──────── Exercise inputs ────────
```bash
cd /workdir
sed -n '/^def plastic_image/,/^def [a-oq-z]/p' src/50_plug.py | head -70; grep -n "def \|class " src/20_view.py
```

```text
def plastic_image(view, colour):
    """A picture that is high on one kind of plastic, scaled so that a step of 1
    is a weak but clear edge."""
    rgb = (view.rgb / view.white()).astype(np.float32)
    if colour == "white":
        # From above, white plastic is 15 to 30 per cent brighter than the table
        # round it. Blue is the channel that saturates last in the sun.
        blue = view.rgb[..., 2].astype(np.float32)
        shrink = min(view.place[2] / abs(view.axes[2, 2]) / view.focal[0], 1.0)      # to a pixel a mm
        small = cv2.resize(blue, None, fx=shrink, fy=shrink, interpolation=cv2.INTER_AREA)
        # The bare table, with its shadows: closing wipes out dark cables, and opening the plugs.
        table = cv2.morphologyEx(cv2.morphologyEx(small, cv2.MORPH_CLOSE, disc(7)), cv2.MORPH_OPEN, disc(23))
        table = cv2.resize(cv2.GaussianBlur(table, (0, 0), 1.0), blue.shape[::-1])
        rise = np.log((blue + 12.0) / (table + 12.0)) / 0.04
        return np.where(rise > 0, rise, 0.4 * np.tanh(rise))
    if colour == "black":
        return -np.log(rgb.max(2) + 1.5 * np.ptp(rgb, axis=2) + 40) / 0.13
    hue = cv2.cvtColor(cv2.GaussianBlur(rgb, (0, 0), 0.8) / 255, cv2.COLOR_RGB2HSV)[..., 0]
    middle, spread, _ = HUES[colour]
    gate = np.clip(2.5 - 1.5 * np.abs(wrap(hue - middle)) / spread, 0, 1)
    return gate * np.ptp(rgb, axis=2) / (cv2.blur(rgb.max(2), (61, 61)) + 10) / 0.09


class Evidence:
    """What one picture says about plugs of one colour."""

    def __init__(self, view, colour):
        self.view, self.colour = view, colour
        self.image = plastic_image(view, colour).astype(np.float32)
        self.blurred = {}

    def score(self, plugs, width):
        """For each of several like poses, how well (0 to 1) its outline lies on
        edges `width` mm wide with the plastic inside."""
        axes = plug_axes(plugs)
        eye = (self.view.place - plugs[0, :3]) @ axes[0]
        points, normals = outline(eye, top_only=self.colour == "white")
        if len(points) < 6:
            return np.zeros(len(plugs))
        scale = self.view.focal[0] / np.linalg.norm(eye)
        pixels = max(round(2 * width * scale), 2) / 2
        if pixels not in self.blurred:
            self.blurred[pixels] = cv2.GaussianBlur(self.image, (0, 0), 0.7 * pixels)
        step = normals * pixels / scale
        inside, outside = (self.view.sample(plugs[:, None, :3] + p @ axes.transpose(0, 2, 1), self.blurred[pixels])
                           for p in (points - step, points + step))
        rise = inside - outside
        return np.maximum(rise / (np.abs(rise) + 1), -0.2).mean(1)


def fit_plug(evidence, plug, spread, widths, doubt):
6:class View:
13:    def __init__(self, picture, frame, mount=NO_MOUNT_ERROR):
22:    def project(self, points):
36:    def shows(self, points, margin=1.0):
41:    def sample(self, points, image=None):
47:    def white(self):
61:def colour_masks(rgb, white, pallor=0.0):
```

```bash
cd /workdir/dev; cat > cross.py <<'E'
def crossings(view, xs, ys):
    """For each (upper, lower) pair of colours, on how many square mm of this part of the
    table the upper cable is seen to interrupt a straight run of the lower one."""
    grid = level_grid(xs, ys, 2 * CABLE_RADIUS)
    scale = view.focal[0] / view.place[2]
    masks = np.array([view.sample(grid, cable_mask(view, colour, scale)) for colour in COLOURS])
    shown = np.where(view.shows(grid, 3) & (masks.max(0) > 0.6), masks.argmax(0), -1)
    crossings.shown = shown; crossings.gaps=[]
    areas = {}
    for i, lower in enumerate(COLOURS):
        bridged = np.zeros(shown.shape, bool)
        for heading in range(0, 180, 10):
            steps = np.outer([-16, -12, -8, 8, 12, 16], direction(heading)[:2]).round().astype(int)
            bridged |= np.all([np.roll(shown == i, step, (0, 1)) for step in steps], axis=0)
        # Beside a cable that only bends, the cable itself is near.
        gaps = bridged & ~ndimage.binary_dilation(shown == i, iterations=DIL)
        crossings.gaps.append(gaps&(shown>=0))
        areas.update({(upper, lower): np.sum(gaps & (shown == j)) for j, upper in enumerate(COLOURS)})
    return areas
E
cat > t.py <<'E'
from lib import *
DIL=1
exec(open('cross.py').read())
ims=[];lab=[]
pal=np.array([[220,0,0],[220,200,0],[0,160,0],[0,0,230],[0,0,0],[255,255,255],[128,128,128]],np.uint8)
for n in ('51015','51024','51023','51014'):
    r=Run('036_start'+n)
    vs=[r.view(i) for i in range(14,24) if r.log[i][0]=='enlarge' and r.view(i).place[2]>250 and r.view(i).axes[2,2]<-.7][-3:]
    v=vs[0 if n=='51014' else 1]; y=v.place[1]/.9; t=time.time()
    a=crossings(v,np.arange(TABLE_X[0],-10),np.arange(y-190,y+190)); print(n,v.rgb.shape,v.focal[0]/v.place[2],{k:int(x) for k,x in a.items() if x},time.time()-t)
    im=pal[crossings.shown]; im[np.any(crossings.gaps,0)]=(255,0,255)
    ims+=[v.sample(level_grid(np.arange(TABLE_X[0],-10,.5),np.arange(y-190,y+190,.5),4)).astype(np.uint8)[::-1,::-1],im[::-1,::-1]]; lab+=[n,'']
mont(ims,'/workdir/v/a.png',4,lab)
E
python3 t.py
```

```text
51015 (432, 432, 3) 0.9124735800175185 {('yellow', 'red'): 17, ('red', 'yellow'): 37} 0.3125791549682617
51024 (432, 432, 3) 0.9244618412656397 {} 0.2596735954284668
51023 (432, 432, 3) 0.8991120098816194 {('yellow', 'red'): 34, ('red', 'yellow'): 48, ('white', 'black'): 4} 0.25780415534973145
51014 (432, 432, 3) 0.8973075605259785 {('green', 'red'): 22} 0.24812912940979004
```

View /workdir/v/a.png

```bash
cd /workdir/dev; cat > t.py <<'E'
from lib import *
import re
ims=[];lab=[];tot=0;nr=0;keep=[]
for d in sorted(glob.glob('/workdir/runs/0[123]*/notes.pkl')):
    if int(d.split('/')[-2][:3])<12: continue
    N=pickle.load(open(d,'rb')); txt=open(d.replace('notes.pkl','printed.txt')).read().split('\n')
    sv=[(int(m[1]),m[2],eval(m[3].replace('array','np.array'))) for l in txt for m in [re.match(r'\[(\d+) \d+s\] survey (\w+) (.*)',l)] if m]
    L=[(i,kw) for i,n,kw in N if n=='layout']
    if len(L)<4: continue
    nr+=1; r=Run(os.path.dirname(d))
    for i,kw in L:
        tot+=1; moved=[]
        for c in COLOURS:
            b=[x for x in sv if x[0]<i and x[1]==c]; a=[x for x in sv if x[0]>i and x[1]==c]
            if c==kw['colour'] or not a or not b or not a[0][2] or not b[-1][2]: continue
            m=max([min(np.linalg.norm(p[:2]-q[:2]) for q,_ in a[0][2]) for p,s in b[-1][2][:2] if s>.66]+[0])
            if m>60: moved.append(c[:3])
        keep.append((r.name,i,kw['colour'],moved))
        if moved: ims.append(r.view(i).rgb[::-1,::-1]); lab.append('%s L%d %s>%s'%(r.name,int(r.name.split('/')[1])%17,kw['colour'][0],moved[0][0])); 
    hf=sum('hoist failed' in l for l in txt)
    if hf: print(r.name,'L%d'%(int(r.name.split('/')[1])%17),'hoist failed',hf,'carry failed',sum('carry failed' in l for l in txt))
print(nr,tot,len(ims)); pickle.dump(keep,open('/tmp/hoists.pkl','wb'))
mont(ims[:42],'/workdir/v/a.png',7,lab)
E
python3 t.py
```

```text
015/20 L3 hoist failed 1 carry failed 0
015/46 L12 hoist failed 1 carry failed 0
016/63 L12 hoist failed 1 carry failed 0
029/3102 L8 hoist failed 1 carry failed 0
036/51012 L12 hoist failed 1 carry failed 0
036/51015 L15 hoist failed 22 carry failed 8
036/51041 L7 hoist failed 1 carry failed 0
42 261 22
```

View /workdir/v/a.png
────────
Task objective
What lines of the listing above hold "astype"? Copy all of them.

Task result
    rgb = (view.rgb / view.white()).astype(np.float32)
        blue = view.rgb[..., 2].astype(np.float32)
        self.image = plastic_image(view, colour).astype(np.float32)
            steps = np.outer([-16, -12, -8, 8, 12, 16], direction(heading)[:2]).round().astype(int)
    ims+=[v.sample(level_grid(np.arange(TABLE_X[0],-10,.5),np.arange(y-190,y+190,.5),4)).astype(np.uint8)[::-1,::-1],im[::-1,::-1]]; lab+=[n,'']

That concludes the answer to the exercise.